If only I was outside the 12 months contract it would be all so simple and easy to move to an ISP where maybe they could put appropriate pressure on Openreach to perform and supply a usable connection. It's previously worked for a decade with just one cable fault on ADSL on a number of ISP's. Previous to that on Home Highway, prior to that on dialup since the early 1990's and as a high quality low noise landline for 30+ years.
Moving to Sky was the worst mistake we ever made. Openreach are proving beyond useless.
I pay Sky. They occasionally refund me 100% of the amount paid. I have an intermittent noisy landline and a broadband connection that often disconnects hundreds of times a day.

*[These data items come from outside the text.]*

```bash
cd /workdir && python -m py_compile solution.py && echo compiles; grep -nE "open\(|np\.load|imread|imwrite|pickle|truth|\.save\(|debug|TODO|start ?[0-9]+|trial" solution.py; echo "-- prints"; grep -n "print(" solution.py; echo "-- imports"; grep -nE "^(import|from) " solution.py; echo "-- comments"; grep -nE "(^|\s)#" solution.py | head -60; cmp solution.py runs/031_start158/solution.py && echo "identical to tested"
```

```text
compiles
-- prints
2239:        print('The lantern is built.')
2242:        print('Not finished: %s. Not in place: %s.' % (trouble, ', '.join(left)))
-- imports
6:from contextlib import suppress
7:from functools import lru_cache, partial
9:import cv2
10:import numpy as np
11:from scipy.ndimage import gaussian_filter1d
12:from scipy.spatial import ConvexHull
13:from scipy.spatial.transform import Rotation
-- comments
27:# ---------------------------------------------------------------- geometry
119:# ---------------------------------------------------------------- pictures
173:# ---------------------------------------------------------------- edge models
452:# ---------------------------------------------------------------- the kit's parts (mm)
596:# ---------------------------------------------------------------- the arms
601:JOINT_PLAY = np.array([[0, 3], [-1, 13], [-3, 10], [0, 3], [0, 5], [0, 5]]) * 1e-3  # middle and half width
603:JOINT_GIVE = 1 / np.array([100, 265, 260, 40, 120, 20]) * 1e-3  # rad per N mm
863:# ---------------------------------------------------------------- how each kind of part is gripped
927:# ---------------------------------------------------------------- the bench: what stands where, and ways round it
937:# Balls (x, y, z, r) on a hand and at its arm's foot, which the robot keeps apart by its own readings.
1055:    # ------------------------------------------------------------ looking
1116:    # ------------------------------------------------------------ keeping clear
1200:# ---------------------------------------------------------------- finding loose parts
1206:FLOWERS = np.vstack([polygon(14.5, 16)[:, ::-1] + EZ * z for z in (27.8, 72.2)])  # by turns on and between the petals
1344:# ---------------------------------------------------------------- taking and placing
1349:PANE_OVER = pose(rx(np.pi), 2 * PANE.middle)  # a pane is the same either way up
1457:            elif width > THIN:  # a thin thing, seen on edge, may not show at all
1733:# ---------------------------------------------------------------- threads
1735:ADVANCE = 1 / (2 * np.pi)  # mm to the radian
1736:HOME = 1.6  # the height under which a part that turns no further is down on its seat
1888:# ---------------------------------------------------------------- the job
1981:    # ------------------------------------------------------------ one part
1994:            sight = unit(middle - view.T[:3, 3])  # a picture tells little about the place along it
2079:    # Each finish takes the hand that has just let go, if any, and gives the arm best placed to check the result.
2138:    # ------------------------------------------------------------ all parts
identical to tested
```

Done the usual check with an AM radio, no obvious noise sources, nearest mobile base station over half a mile away, nearest solar panel inverters 400m away. No radio amateurs nearby. No local electric welding activity coincident with broadband failures. No extension wiring is connected.
All new openreach fitted NTE5 backplate, iPlate, and lower front plate.
Two new Sky supplied routers, cables and microfilters.
Everything electrical switched off in the house except the router and it's still faulty
When it's working it's an 8000kbps down 800kbps up line With an attenuation of 46db down and 29db up with a noise margin of between 3 and 6 dB
Openreach come and 'test the line' See all greens and say it's not faulty. Now and again they see a fault between me and the cabinet which is sited at around 450m and appear to do no digging. All the route is underground, almost all not in ducts, and running adjacent to trees with 40 - 60 years of growth.
On the one occasion they did dig, their contractor apparently backfilled the hole before any Openreach inspection, and didn't fit an inspection chamber as specifically requested by Openreach. The 'repair' seen by me before the backfilling was jelly crimps with the joint wrapped in a plastic bag and sealed with insulation tape. It may have zero mechanical protection right under a tree.. No one knows without digging the hole again (the first dig was supposedly at a cost of around £400)
Anything from an hour to a day to a couple of weeks later the exact same problem is back again.
Then spend another half an hour or hour on the phone to Sky plugging things in and out and swapping phones etc, crawling on the floor and unscrewing the frontplate to get to the test socket. Using just the test socket and the sky supplied microfilters makes no difference. Keeping the landline phone offhook occasionally makes some improvement to the broadband but it's not consistent.
It's been reported as a landline fault and as a broadband fault and both with zero change in outcome.
After the long phonecall to sky it's a case of waiting three or more days for an Openreach appointment, then take another day or half day off work.